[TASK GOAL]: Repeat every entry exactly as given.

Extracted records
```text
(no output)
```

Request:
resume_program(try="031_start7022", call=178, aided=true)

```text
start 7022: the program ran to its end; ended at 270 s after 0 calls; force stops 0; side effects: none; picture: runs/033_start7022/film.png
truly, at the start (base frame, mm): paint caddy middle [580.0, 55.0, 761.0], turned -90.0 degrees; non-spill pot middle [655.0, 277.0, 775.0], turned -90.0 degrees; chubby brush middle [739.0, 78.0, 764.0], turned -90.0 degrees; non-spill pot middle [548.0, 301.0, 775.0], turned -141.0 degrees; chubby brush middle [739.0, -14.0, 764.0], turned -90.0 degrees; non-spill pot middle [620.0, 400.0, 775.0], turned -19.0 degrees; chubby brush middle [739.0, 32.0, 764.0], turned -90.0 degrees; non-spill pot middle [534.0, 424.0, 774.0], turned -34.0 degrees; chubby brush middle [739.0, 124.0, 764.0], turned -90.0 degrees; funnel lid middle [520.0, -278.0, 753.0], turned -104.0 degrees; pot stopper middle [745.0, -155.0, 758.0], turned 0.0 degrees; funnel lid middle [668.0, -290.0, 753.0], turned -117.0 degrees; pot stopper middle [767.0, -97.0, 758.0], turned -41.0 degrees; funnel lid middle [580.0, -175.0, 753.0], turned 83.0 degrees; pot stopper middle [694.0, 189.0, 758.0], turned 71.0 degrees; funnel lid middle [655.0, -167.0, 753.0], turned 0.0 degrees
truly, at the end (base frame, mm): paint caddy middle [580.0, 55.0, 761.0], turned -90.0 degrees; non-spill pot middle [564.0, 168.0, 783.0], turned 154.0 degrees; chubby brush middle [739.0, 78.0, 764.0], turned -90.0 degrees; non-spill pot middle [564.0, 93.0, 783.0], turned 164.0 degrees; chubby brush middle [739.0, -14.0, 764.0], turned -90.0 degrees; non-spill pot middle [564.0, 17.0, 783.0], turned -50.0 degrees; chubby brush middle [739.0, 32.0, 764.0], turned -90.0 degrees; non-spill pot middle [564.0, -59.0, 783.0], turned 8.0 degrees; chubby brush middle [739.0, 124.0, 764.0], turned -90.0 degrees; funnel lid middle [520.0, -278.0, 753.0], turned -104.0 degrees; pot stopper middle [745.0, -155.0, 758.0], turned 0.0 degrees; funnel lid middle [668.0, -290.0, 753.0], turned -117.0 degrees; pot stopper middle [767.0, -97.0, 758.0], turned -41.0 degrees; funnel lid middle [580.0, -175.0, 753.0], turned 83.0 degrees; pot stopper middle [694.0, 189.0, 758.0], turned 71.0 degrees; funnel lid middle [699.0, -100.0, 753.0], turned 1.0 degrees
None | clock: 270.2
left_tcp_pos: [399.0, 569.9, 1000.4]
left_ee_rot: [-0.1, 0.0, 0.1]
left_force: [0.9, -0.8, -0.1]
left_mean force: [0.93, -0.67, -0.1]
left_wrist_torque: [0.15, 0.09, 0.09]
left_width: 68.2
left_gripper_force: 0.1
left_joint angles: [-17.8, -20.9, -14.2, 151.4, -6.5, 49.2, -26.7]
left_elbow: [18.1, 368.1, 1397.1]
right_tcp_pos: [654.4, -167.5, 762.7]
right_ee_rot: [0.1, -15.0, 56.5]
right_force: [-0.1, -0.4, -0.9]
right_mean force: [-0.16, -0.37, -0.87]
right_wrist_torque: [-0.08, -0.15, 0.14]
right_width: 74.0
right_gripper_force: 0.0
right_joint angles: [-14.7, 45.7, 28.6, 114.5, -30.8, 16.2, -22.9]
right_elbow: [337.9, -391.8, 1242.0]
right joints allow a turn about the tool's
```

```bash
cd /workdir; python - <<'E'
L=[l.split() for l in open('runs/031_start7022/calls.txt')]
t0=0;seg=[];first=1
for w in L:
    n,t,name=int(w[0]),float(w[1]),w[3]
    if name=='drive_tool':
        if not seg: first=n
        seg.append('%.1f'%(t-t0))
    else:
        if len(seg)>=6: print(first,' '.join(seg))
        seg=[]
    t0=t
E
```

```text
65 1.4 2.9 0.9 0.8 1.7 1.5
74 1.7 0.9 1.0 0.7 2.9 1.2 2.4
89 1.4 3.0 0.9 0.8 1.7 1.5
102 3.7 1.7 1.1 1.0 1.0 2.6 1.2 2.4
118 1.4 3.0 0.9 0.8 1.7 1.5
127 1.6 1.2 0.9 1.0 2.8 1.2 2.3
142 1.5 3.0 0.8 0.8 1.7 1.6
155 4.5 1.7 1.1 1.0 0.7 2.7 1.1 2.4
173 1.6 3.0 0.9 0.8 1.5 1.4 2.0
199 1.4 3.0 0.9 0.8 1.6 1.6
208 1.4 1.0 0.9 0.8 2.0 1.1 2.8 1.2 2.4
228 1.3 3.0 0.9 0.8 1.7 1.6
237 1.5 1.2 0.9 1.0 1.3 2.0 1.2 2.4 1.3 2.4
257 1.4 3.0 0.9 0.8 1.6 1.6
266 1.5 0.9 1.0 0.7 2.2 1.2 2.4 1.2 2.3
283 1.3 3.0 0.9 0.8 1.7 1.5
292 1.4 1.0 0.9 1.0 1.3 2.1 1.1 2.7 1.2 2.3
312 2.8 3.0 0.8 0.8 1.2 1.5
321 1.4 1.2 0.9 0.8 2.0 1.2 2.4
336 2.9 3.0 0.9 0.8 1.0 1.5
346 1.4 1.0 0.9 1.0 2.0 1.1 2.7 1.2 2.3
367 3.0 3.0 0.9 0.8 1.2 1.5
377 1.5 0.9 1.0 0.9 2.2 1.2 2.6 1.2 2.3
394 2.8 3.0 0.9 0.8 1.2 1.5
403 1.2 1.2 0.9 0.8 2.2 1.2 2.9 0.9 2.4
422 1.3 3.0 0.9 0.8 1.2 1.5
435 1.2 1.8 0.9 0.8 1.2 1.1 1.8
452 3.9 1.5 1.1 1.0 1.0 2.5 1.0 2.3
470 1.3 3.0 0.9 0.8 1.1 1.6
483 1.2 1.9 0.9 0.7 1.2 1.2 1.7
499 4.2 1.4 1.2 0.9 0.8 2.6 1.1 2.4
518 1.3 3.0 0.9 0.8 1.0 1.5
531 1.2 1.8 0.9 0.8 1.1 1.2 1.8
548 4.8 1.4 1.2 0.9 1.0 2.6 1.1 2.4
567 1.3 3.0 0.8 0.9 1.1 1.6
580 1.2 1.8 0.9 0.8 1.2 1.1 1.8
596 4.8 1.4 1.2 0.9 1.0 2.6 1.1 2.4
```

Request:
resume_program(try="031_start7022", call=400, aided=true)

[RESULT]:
```text
(no output)
```

Request:
resume_program(try="031_start7022", call=178, aided=true)

```text
start 7022: the program ran to its end; ended at 270 s after 0 calls; force stops 0; side effects: none; picture: runs/033_start7022/film.png
truly, at the start (base frame, mm): paint caddy middle [580.0, 55.0, 761.0], turned -90.0 degrees; non-spill pot middle [655.0, 277.0, 775.0], turned -90.0 degrees; chubby brush middle [739.0, 78.0, 764.0], turned -90.0 degrees; non-spill pot middle [548.0, 301.0, 775.0], turned -141.0 degrees; chubby brush middle [739.0, -14.0, 764.0], turned -90.0 degrees; non-spill pot middle [620.0, 400.0, 775.0], turned -19.0 degrees; chubby brush middle [739.0, 32.0, 764.0], turned -90.0 degrees; non-spill pot middle [534.0, 424.0, 774.0], turned -34.0 degrees; chubby brush middle [739.0, 124.0, 764.0], turned -90.0 degrees; funnel lid middle [520.0, -278.0, 753.0], turned -104.0 degrees; pot stopper middle [745.0, -155.0, 758.0], turned 0.0 degrees; funnel lid middle [668.0, -290.0, 753.0], turned -117.0 degrees; pot stopper middle [767.0, -97.0, 758.0], turned -41.0 degrees; funnel lid middle [580.0, -175.0, 753.0], turned 83.0 degrees; pot stopper middle [694.0, 189.0, 758.0], turned 71.0 degrees; funnel lid middle [655.0, -167.0, 753.0], turned 0.0 degrees
truly, at the end (base frame, mm): paint caddy middle [580.0, 55.0, 761.0], turned -90.0 degrees; non-spill pot middle [564.0, 168.0, 783.0], turned 154.0 degrees; chubby brush middle [739.0, 78.0, 764.0], turned -90.0 degrees; non-spill pot middle [564.0, 93.0, 783.0], turned 164.0 degrees; chubby brush middle [739.0, -14.0, 764.0], turned -90.0 degrees; non-spill pot middle [564.0, 17.0, 783.0], turned -50.0 degrees; chubby brush middle [739.0, 32.0, 764.0], turned -90.0 degrees; non-spill pot middle [564.0, -59.0, 783.0], turned 8.0 degrees; chubby brush middle [739.0, 124.0, 764.0], turned -90.0 degrees; funnel lid middle [520.0, -278.0, 753.0], turned -104.0 degrees; pot stopper middle [745.0, -155.0, 758.0], turned 0.0 degrees; funnel lid middle [668.0, -290.0, 753.0], turned -117.0 degrees; pot stopper middle [767.0, -97.0, 758.0], turned -41.0 degrees; funnel lid middle [580.0, -175.0, 753.0], turned 83.0 degrees; pot stopper middle [694.0, 189.0, 758.0], turned 71.0 degrees; funnel lid middle [699.0, -100.0, 753.0], turned 1.0 degrees
None | clock: 270.2
left_tcp_pos: [399.0, 569.9, 1000.4]
left_ee_rot: [-0.1, 0.0, 0.1]
left_force: [0.9, -0.8, -0.1]
left_mean force: [0.93, -0.67, -0.1]
left_wrist_torque: [0.15, 0.09, 0.09]
left_width: 68.2
left_gripper_force: 0.1
left_joint angles: [-17.8, -20.9, -14.2, 151.4, -6.5, 49.2, -26.7]
left_elbow: [18.1, 368.1, 1397.1]
right_tcp_pos: [654.4, -167.5, 762.7]
right_ee_rot: [0.1, -15.0, 56.5]
right_force: [-0.1, -0.4, -0.9]
right_mean force: [-0.16, -0.37, -0.87]
right_wrist_torque: [-0.08, -0.15, 0.14]
right_width: 74.0
right_gripper_force: 0.0
right_joint angles: [-14.7, 45.7, 28.6, 114.5, -30.8, 16.2, -22.9]
right_elbow: [337.9, -391.8, 1242.0]
right joints allow a turn about the tool's
```

```bash
cd /workdir; python - <<'E'
L=[l.split() for l in open('runs/031_start7022/calls.txt')]
t0=0;seg=[];first=1
for w in L:
    n,t,name=int(w[0]),float(w[1]),w[3]
    if name=='drive_tool':
        if not seg: first=n
        seg.append('%.1f'%(t-t0))
    else:
        if len(seg)>=6: print(first,' '.join(seg))
        seg=[]
    t0=t
E
```

```text
65 1.4 2.9 0.9 0.8 1.7 1.5
74 1.7 0.9 1.0 0.7 2.9 1.2 2.4
89 1.4 3.0 0.9 0.8 1.7 1.5
102 3.7 1.7 1.1 1.0 1.0 2.6 1.2 2.4
118 1.4 3.0 0.9 0.8 1.7 1.5
127 1.6 1.2 0.9 1.0 2.8 1.2 2.3
142 1.5 3.0 0.8 0.8 1.7 1.6
155 4.5 1.7 1.1 1.0 0.7 2.7 1.1 2.4
173 1.6 3.0 0.9 0.8 1.5 1.4 2.0
199 1.4 3.0 0.9 0.8 1.6 1.6
208 1.4 1.0 0.9 0.8 2.0 1.1 2.8 1.2 2.4
228 1.3 3.0 0.9 0.8 1.7 1.6
237 1.5 1.2 0.9 1.0 1.3 2.0 1.2 2.4 1.3 2.4
257 1.4 3.0 0.9 0.8 1.6 1.6
266 1.5 0.9 1.0 0.7 2.2 1.2 2.4 1.2 2.3
283 1.3 3.0 0.9 0.8 1.7 1.5
292 1.4 1.0 0.9 1.0 1.3 2.1 1.1 2.7 1.2 2.3
312 2.8 3.0 0.8 0.8 1.2 1.5
321 1.4 1.2 0.9 0.8 2.0 1.2 2.4
336 2.9 3.0 0.9 0.8 1.0 1.5
346 1.4 1.0 0.9 1.0 2.0 1.1 2.7 1.2 2.3
367 3.0 3.0 0.9 0.8 1.2 1.5
377 1.5 0.9 1.0 0.9 2.2 1.2 2.6 1.2 2.3
394 2.8 3.0 0.9 0.8 1.2 1.5
403 1.2 1.2 0.9 0.8 2.2 1.2 2.9 0.9 2.4
422 1.3 3.0 0.9 0.8 1.2 1.5
435 1.2 1.8 0.9 0.8 1.2 1.1 1.8
452 3.9 1.5 1.1 1.0 1.0 2.5 1.0 2.3
470 1.3 3.0 0.9 0.8 1.1 1.6
483 1.2 1.9 0.9 0.7 1.2 1.2 1.7
499 4.2 1.4 1.2 0.9 0.8 2.6 1.1 2.4
518 1.3 3.0 0.9 0.8 1.0 1.5
531 1.2 1.8 0.9 0.8 1.1 1.2 1.8
548 4.8 1.4 1.2 0.9 1.0 2.6 1.1 2.4
567 1.3 3.0 0.8 0.9 1.1 1.6
580 1.2 1.8 0.9 0.8 1.2 1.1 1.8
596 4.8 1.4 1.2 0.9 1.0 2.6 1.1 2.4
```

Request:
resume_program(try="031_start7022", call=400, aided=true)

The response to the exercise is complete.